同社が東横線・田園都市線・大井町線の全64駅へのホームドア導入を決定したのは2015年1月。田園都市線では導入に向け、ドアの位置をそろえるため、6ドア車をなくして4ドア車へ統一する置き換えを始めた。

当初は2020年末までにホームドアの整備を完了する予定だったが、2017年5月に2019年度末へと、計画を前倒しした。同社総括課の担当者は「4ドア車両への置き換えが完了したことや、夜間回送列車によるホームドア一括運搬など、工期短縮・工費削減のための工夫を重ねながら設置を進めてきたことで前倒しを実現した」と説明する。

各社で進む駅と踏切の安全対策

駅と並んで事故が起きやすいのが道路と交わる踏切だ。2019年度には東急線で7件の踏切事故が発生した(国土交通省届出事故件数)。 同社は踏切全体を検知して立ち往生した自動車など、運転士に異常を知らせる「3D式障害物検知装置」を2019年度末時点で計83カ所に導入している。2021年度末までに、世田谷線とこどもの国線、もともと踏切がない田園都市線を除いた、すべての路線の踏切135カ所に設置する方針だ。

一方で同社安全戦略推進委員会の担当者は「新しい安全設備を付けることで、新たなリスクを生む場合もある。安全が必ず確保できるといった慢心に捉われず、絶えず意識・行動し続けることが重要だ」と気を抜かない。

東急に限らず、大都市圏で運行する鉄道各社はホームドアの設置駅を増やしている。JR東日本は今年3月末までに山手線と京浜東北・根岸線を中心に48駅で設置を完了した。4月7日には、シンプルな構造で軽量化した「スマートホームドア」を積極的に導入することでホームドア整備の早期展開を目指す、と発表した。

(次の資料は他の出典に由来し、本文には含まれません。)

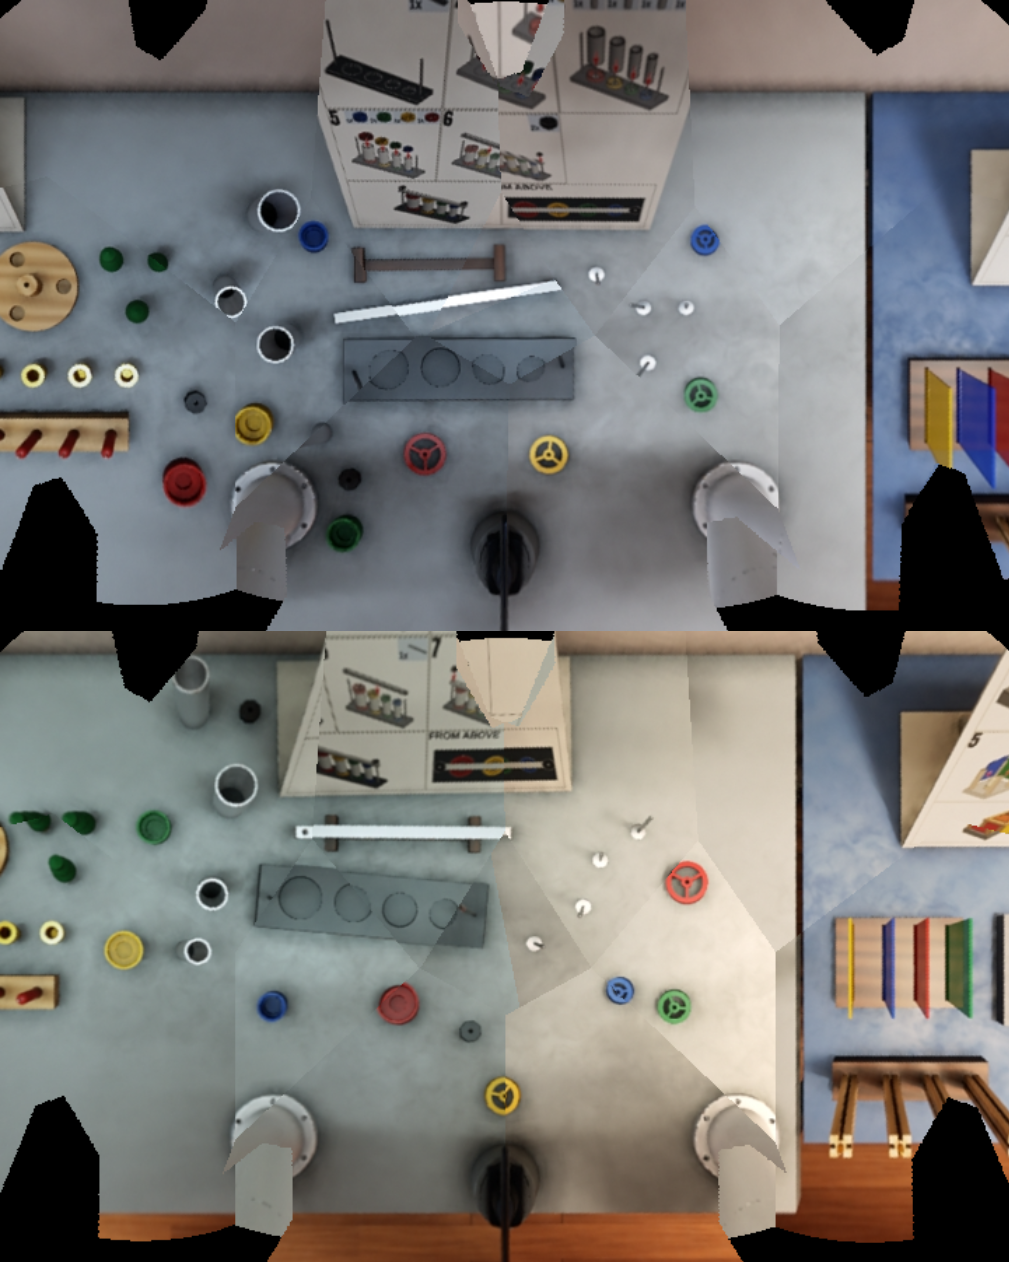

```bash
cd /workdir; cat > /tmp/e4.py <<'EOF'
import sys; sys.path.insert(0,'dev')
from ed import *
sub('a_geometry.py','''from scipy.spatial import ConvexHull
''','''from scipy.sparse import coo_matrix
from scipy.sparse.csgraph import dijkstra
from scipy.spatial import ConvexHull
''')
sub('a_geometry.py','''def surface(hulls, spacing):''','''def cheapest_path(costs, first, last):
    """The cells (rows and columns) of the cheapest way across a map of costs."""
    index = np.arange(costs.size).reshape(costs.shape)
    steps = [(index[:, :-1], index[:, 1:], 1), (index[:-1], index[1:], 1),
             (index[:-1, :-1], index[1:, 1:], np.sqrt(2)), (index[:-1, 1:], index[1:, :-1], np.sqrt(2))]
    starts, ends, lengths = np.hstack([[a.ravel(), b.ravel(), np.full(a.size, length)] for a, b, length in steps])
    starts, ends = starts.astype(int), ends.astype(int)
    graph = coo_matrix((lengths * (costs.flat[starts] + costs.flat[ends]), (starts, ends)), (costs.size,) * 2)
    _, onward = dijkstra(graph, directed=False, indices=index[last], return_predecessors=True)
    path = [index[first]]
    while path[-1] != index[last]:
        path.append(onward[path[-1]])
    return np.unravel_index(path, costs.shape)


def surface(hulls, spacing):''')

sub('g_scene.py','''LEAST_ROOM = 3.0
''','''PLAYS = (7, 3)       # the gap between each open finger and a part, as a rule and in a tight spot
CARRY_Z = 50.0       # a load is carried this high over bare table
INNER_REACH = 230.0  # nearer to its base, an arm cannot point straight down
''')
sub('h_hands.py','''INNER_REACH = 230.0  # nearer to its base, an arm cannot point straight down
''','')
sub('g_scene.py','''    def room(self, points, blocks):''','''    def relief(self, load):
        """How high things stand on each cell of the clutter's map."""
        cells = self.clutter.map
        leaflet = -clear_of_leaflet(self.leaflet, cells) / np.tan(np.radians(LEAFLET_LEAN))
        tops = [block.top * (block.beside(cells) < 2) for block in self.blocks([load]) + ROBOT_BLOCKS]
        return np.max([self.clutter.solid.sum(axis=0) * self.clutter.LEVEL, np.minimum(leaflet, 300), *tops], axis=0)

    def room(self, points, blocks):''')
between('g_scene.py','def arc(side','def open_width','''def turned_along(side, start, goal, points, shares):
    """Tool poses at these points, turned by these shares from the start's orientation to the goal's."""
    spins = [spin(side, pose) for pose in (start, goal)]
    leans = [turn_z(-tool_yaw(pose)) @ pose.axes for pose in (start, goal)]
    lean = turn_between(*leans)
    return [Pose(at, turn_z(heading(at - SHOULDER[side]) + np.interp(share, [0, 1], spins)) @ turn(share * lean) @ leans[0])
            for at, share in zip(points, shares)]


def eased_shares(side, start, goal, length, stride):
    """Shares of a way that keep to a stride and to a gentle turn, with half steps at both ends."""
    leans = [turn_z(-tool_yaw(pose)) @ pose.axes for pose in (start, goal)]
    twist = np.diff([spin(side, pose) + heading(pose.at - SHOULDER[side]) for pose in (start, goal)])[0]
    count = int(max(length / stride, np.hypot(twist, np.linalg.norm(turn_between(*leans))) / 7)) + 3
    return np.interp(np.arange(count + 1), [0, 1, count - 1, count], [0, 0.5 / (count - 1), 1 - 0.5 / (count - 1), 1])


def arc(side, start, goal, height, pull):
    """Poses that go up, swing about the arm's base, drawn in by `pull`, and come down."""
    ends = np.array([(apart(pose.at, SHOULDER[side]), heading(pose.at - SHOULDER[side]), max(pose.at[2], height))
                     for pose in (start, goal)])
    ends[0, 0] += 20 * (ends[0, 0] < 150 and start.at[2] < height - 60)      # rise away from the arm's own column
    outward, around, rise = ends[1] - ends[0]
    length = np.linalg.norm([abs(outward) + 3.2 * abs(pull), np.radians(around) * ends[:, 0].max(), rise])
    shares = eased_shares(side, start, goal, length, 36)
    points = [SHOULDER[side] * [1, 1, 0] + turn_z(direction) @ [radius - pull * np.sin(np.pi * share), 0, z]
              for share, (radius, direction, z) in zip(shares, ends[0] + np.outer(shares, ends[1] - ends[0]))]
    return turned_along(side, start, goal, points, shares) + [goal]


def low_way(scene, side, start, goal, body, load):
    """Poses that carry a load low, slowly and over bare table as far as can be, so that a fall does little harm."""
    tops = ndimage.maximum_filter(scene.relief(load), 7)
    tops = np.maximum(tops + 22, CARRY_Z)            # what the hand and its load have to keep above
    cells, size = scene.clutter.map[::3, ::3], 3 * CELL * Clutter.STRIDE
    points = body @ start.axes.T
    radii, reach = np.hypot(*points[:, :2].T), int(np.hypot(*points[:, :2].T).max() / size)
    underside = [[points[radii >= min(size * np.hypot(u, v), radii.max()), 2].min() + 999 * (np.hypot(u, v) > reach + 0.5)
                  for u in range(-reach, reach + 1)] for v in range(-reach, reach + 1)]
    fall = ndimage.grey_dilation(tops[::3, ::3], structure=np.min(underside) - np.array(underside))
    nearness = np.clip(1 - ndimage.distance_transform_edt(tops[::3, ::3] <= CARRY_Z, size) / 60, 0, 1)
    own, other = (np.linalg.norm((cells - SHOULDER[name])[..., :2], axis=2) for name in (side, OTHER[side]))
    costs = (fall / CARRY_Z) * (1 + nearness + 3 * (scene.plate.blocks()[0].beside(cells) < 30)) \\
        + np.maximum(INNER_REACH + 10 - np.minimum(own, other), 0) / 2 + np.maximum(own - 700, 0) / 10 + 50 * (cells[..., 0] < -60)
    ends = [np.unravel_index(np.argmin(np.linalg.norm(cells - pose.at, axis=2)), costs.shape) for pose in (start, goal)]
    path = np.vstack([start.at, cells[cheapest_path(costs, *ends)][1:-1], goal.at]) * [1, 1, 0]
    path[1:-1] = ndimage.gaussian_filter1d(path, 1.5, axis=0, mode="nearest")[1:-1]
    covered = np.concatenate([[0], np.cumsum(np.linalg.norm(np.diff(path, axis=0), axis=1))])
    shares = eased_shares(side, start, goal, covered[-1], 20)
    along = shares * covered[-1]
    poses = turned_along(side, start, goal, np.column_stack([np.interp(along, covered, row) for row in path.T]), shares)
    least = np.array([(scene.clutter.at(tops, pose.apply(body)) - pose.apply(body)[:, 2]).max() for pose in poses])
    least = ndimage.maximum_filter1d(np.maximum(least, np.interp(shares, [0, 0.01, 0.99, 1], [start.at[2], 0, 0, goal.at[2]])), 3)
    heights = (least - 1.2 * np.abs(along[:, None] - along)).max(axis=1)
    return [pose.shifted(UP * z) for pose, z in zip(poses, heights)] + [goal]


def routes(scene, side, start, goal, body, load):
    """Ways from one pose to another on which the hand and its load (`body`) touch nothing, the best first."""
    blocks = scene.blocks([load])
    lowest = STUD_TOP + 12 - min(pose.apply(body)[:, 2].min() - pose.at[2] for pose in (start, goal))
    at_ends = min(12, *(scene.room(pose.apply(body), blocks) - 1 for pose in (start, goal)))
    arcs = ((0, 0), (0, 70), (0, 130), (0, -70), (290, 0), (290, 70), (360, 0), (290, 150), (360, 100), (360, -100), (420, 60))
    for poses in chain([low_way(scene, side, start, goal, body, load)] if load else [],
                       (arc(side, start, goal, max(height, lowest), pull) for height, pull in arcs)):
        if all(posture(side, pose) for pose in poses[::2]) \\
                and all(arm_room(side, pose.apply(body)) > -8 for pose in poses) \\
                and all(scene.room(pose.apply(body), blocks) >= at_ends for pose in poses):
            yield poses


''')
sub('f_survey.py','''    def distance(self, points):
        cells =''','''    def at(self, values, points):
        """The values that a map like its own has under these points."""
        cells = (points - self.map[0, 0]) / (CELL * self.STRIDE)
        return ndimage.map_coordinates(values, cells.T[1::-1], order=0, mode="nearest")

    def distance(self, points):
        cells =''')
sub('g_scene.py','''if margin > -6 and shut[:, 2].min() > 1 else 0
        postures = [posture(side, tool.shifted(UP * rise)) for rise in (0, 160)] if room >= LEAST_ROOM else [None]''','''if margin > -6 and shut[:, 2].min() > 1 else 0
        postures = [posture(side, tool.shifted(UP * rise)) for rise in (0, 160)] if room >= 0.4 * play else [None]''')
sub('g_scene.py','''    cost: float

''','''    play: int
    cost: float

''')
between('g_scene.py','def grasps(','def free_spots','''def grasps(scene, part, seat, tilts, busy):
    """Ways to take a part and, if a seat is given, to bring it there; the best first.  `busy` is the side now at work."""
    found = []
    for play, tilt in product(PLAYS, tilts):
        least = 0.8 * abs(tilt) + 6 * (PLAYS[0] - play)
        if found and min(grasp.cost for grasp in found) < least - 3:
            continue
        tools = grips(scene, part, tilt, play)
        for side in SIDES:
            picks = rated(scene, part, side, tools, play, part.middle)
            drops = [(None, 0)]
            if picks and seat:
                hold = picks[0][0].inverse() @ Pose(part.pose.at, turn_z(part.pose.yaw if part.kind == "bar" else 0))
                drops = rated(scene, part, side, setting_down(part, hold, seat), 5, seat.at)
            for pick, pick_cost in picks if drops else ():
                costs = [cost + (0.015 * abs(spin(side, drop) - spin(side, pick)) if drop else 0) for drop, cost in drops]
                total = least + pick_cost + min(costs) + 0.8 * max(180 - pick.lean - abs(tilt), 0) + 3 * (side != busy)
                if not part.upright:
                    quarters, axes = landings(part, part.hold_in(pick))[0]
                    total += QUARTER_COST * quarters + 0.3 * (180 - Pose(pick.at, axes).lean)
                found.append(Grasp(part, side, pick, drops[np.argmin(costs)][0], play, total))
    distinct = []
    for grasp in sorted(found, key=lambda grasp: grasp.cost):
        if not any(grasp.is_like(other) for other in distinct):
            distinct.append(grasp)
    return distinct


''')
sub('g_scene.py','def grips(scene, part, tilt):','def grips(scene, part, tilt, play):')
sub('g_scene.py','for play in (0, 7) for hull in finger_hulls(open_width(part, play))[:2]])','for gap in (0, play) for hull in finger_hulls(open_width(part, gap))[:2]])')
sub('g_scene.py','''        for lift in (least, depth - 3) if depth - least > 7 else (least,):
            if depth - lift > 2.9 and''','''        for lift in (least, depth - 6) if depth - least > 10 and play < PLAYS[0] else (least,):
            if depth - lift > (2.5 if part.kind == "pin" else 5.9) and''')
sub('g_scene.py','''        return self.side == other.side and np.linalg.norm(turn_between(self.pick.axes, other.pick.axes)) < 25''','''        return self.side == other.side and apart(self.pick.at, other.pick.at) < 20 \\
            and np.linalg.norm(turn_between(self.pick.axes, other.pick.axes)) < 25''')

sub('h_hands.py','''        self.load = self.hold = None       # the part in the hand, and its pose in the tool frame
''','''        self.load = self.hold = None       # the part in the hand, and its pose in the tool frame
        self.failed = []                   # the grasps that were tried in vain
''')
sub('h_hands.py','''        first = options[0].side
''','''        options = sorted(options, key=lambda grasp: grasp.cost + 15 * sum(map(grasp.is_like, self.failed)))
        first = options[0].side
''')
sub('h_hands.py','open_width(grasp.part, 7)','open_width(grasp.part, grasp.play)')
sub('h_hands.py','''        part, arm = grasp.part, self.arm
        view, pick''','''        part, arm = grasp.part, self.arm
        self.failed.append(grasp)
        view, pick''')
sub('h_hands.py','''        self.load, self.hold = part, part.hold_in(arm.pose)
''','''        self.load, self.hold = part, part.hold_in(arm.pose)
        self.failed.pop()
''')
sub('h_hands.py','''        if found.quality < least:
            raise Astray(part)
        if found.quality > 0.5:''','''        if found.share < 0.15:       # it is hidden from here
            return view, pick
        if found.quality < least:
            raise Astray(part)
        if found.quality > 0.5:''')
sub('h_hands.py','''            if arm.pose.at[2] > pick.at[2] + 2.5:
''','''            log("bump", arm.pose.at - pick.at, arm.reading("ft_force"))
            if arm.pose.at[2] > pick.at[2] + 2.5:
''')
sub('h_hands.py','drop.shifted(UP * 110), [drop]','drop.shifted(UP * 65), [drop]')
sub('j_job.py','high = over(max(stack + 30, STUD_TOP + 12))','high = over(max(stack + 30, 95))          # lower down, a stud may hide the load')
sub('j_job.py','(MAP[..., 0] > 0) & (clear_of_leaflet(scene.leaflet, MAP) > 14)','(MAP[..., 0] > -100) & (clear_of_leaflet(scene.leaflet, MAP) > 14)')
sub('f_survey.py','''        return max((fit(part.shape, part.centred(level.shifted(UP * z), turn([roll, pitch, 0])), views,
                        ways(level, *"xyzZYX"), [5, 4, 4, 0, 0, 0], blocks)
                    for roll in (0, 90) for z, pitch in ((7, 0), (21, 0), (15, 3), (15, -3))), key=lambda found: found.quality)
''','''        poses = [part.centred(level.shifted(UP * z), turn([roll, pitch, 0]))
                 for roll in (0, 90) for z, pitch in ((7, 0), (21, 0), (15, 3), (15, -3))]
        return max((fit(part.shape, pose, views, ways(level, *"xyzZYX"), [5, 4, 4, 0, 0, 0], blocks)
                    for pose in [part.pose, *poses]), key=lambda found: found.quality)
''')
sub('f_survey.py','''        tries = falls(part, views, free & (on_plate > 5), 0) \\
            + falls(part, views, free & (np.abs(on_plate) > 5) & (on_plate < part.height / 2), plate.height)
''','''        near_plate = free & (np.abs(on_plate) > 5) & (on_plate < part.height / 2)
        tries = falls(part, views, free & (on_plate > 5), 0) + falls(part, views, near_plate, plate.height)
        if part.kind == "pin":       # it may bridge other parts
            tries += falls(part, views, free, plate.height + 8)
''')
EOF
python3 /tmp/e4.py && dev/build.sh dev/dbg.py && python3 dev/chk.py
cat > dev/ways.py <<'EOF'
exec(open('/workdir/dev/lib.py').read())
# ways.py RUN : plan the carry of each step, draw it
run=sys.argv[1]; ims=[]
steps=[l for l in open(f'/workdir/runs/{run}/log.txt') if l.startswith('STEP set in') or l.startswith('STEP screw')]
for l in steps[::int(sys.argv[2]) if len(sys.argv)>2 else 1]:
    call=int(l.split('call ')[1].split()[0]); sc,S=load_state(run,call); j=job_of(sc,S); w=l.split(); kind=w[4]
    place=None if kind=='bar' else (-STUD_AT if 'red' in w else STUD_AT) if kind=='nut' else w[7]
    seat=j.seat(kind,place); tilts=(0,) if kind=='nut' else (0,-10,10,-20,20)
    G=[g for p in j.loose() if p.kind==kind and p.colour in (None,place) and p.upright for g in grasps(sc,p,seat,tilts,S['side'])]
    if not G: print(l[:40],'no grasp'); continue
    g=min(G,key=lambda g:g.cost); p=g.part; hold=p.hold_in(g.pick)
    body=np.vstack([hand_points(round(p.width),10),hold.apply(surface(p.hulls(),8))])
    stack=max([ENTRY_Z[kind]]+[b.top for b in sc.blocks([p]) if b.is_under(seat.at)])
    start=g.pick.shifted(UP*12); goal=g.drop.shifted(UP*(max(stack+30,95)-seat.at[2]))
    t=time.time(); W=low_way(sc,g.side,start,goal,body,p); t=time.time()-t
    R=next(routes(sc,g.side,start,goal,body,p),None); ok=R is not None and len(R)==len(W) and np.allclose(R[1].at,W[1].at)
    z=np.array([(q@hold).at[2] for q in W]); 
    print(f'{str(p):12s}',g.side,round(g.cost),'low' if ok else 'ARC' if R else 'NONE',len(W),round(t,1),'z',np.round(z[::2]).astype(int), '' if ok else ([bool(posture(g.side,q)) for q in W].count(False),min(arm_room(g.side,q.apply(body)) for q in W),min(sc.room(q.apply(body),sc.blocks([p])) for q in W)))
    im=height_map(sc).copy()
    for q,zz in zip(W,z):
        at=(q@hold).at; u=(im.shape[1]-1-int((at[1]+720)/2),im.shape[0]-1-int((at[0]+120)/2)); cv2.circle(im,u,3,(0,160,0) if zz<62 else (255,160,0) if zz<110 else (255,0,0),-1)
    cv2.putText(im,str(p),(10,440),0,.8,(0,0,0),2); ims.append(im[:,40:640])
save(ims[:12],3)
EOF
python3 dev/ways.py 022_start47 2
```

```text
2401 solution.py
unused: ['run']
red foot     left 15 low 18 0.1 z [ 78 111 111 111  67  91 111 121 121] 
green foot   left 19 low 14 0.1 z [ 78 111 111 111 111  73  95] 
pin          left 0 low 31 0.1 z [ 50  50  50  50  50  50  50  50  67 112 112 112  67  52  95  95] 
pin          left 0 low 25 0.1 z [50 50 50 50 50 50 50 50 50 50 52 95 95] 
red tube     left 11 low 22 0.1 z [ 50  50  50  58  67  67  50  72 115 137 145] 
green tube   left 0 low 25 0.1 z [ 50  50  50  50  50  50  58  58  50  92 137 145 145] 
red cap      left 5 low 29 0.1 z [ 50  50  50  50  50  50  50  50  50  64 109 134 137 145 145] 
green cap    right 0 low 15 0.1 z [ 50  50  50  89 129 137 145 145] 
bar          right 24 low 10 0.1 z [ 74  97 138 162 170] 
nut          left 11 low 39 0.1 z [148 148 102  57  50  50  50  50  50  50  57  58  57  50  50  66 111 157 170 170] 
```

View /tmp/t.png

スマートホームドアの重量は約200kgで従来型(約350kg)より大幅に軽く、工期も最大4割短縮できるという。2020年度は京浜東北線の与野、東十条、上中里、新子安、中央・総武線各駅停車の市ケ谷、亀戸、小岩などに導入する予定だ。併せて、 踏切の安全対策についても、転倒した人を感知しやすく、雪や雨による誤検知を減らせる高機能版の障害物検知装置の導入を拡大する方針を示している。